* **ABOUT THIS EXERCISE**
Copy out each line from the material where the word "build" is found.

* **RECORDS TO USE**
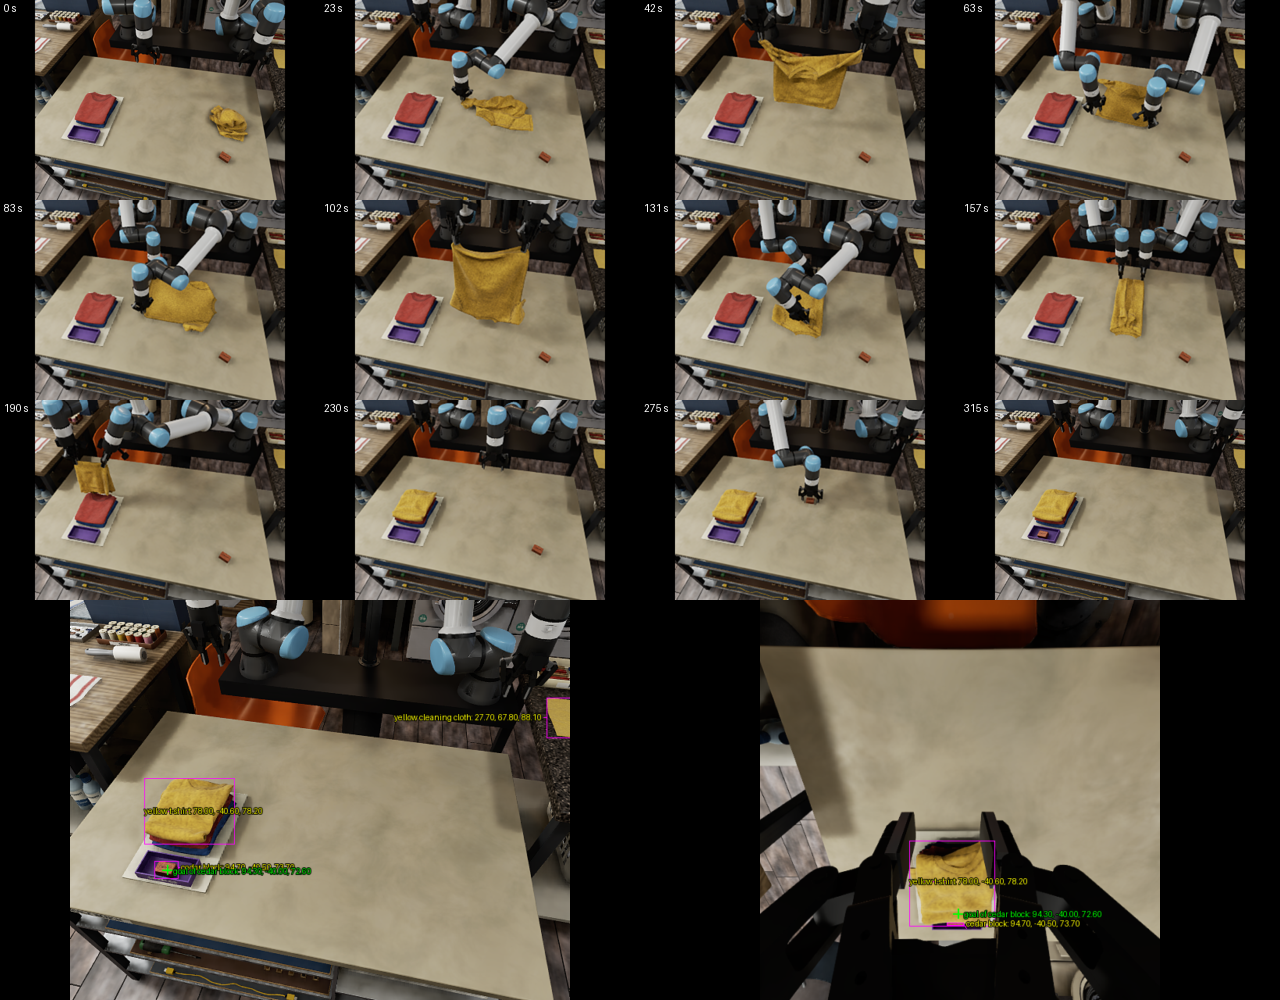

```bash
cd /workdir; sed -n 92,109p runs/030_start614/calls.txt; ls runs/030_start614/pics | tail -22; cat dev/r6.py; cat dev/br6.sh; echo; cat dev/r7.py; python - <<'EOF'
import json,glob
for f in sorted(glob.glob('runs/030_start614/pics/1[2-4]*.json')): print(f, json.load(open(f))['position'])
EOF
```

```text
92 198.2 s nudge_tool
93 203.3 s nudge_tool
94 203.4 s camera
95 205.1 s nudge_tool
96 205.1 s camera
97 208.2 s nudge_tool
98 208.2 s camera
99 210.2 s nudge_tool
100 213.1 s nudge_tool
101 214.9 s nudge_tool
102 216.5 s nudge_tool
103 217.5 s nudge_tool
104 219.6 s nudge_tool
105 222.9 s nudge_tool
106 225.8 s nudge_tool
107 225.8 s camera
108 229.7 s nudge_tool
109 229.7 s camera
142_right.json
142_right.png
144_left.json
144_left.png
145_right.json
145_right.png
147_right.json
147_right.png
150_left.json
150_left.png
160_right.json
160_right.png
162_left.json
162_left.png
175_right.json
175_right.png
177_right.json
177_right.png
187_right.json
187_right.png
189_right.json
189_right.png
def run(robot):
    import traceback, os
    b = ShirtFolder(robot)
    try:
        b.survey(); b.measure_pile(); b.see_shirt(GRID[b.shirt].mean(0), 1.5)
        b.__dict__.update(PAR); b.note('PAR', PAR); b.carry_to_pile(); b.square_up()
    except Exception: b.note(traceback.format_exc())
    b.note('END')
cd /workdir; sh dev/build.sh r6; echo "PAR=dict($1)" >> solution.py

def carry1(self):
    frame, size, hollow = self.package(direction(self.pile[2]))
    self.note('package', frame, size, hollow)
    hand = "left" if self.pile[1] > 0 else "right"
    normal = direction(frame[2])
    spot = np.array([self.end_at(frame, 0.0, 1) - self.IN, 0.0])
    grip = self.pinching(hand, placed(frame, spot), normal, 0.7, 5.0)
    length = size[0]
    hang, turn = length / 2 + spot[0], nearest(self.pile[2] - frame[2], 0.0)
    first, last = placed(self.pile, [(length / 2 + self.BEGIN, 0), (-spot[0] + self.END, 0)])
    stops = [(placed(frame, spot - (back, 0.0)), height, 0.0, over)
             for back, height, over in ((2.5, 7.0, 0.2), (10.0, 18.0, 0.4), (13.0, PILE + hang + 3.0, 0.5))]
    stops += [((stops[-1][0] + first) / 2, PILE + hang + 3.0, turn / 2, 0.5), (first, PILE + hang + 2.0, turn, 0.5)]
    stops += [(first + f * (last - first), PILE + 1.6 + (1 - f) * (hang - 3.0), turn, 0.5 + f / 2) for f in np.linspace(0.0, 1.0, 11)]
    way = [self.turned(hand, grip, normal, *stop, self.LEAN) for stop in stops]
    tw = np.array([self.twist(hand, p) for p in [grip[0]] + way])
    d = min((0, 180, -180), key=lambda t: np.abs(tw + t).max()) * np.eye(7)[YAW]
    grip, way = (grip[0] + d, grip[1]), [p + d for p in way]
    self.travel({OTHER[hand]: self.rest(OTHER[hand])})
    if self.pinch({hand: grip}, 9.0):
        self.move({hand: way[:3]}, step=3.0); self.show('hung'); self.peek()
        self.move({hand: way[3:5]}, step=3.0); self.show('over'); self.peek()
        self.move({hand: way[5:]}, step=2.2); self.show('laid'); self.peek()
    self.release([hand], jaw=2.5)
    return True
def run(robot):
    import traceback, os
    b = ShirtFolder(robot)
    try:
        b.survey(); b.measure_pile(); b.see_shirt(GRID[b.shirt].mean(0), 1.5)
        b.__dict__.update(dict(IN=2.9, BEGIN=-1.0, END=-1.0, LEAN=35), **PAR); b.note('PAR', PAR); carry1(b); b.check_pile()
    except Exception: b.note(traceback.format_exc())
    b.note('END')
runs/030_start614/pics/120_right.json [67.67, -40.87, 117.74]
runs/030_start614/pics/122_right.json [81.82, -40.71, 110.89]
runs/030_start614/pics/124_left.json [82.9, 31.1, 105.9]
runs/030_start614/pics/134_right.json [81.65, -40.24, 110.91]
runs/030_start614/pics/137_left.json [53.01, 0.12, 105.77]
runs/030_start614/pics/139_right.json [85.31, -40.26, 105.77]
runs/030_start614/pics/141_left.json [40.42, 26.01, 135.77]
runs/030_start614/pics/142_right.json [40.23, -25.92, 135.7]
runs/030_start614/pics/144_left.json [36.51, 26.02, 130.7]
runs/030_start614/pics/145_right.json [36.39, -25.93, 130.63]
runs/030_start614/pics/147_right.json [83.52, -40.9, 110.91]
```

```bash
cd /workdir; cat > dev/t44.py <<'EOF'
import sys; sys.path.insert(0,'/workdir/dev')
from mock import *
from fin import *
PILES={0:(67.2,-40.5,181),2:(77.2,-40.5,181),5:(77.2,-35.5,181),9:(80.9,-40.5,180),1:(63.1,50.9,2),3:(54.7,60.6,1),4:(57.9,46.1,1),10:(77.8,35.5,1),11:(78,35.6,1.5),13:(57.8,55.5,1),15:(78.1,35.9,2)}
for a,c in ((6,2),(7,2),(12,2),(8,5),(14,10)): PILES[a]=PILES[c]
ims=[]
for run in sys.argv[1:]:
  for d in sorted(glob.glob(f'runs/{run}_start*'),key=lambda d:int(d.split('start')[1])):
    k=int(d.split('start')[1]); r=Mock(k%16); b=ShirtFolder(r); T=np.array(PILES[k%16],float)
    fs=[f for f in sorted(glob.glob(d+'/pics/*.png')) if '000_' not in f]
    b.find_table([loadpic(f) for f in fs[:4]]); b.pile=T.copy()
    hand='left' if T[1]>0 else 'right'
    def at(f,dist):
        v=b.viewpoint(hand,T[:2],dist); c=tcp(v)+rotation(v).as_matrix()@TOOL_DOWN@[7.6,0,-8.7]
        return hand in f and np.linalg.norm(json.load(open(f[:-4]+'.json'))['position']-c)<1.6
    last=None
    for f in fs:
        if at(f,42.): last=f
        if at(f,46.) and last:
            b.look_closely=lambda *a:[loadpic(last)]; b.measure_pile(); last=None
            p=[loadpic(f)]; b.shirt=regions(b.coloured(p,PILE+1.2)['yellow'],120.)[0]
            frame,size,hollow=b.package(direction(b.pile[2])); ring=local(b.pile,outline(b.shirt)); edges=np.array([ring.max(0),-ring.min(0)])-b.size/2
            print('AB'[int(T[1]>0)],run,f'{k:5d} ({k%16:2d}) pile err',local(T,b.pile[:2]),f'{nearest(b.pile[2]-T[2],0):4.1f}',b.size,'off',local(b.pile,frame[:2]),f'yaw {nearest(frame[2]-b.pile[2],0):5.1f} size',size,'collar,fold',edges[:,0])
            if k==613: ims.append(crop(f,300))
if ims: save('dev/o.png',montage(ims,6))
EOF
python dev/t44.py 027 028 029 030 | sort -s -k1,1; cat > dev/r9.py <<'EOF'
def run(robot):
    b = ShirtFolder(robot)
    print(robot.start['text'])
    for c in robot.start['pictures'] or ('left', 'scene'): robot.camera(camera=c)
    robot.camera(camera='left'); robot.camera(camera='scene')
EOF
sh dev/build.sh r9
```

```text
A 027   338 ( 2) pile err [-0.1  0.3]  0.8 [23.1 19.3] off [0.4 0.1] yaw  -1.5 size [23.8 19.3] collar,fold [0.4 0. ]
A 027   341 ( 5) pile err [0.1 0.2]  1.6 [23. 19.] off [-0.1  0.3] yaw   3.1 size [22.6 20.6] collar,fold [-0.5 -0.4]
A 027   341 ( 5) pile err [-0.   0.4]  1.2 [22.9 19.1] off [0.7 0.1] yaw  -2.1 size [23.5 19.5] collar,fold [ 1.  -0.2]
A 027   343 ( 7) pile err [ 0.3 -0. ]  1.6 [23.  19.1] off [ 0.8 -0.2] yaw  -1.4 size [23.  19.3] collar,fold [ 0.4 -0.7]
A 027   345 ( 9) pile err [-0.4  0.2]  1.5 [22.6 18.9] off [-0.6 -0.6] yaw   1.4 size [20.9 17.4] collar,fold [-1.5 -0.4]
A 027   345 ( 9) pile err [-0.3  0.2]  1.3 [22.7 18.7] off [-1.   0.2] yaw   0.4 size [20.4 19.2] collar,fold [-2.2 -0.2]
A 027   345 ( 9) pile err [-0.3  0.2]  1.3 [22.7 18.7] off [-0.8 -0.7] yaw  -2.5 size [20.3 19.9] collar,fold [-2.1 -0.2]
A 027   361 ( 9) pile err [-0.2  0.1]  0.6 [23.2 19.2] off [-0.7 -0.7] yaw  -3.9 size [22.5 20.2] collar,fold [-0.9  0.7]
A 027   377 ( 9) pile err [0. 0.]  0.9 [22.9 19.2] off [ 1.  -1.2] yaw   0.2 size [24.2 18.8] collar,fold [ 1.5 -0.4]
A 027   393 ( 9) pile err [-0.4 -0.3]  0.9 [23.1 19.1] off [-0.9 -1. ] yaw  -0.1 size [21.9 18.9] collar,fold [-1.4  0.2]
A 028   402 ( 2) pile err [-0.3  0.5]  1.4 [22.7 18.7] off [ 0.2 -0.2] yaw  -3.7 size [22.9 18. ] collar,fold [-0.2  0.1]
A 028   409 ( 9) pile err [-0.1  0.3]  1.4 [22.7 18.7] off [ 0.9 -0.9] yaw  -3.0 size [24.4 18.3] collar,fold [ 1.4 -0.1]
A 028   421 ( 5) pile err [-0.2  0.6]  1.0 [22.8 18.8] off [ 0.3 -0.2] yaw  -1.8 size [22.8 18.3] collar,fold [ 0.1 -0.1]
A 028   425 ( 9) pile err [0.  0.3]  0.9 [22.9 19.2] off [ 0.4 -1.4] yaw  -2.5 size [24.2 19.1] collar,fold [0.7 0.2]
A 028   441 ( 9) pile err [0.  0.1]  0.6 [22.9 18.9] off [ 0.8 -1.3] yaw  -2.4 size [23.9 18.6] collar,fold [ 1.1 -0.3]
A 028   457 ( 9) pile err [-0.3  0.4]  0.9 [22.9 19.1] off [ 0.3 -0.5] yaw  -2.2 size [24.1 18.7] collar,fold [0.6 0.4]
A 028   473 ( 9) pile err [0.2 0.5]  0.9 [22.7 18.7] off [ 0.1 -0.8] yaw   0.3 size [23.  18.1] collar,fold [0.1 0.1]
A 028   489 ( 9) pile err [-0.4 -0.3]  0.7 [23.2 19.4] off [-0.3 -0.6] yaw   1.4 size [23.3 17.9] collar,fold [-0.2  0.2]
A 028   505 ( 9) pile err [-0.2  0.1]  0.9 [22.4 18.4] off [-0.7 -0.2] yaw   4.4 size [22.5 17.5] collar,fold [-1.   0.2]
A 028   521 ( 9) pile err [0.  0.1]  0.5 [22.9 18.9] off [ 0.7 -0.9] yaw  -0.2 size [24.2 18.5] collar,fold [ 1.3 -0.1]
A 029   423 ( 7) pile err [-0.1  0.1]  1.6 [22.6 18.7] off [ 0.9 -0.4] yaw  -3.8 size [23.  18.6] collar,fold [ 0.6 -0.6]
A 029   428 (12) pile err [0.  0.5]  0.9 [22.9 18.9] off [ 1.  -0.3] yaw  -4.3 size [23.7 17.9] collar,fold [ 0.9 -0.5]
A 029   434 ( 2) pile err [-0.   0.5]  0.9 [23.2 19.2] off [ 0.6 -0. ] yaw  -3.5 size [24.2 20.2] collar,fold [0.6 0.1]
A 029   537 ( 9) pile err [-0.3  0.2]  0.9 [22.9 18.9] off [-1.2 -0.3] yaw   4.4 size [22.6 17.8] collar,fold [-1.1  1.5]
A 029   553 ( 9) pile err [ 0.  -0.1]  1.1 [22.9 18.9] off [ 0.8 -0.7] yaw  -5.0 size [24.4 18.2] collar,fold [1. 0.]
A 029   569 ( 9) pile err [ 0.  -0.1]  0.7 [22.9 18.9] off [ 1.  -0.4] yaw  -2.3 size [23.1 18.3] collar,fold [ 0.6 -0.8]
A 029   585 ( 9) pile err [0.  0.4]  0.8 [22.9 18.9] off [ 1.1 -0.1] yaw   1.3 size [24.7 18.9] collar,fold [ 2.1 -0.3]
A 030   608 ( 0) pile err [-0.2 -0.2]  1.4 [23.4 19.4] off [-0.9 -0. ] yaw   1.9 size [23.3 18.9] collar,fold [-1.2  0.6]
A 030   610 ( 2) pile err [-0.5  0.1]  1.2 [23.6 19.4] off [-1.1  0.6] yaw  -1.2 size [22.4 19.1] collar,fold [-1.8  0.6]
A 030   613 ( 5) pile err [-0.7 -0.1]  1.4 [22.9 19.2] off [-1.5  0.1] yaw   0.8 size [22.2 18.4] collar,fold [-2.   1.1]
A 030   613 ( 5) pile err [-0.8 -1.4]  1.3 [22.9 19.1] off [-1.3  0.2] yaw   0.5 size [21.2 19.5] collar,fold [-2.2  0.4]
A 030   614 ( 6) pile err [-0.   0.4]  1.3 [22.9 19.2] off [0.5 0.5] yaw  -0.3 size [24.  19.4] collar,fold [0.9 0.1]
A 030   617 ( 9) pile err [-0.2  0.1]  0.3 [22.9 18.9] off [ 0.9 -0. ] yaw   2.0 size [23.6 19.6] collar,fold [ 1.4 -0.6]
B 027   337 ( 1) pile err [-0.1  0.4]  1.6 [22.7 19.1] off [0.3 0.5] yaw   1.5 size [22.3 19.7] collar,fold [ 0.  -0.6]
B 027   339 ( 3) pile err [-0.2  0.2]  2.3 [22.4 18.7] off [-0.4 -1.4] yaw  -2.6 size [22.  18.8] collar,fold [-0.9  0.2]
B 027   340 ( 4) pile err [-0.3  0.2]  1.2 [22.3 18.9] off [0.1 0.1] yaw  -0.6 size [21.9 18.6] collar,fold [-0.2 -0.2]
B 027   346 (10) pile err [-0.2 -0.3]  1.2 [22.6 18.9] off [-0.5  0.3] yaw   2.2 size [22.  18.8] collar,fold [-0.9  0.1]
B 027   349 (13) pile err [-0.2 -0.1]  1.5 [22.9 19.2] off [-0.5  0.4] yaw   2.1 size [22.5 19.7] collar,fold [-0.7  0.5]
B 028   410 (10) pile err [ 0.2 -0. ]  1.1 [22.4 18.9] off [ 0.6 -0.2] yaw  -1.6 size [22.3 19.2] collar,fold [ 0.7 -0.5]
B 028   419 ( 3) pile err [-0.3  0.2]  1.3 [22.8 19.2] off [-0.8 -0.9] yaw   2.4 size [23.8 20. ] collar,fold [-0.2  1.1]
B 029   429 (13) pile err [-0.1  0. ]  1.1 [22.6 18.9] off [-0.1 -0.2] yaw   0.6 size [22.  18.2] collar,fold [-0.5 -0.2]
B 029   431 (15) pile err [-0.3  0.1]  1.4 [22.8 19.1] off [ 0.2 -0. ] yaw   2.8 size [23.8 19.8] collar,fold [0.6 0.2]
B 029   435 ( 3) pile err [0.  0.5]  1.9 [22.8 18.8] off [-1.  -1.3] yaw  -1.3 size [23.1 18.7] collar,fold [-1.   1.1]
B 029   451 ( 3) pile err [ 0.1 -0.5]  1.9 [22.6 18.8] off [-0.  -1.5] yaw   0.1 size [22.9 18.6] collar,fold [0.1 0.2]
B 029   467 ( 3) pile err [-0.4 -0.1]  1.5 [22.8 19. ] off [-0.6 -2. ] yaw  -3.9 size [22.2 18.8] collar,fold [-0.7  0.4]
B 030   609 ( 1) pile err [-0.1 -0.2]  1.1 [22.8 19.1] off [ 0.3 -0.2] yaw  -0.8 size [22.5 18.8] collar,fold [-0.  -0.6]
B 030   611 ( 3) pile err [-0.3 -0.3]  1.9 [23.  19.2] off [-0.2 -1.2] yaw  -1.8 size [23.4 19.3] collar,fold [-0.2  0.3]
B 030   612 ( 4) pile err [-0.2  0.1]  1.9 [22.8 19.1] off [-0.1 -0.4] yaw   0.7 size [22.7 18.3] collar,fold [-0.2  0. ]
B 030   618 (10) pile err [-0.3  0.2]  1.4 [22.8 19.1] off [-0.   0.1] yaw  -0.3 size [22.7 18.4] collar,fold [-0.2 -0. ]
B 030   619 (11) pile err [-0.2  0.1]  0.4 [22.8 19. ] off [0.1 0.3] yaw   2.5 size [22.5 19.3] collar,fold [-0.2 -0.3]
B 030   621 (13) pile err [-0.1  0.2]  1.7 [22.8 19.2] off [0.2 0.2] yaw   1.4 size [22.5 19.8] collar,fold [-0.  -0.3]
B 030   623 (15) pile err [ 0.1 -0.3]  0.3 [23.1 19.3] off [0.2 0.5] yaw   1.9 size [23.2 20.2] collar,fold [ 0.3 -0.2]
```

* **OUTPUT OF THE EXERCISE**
cd /workdir; sh dev/build.sh r6; echo "PAR=dict($1)" >> solution.py
sh dev/build.sh r9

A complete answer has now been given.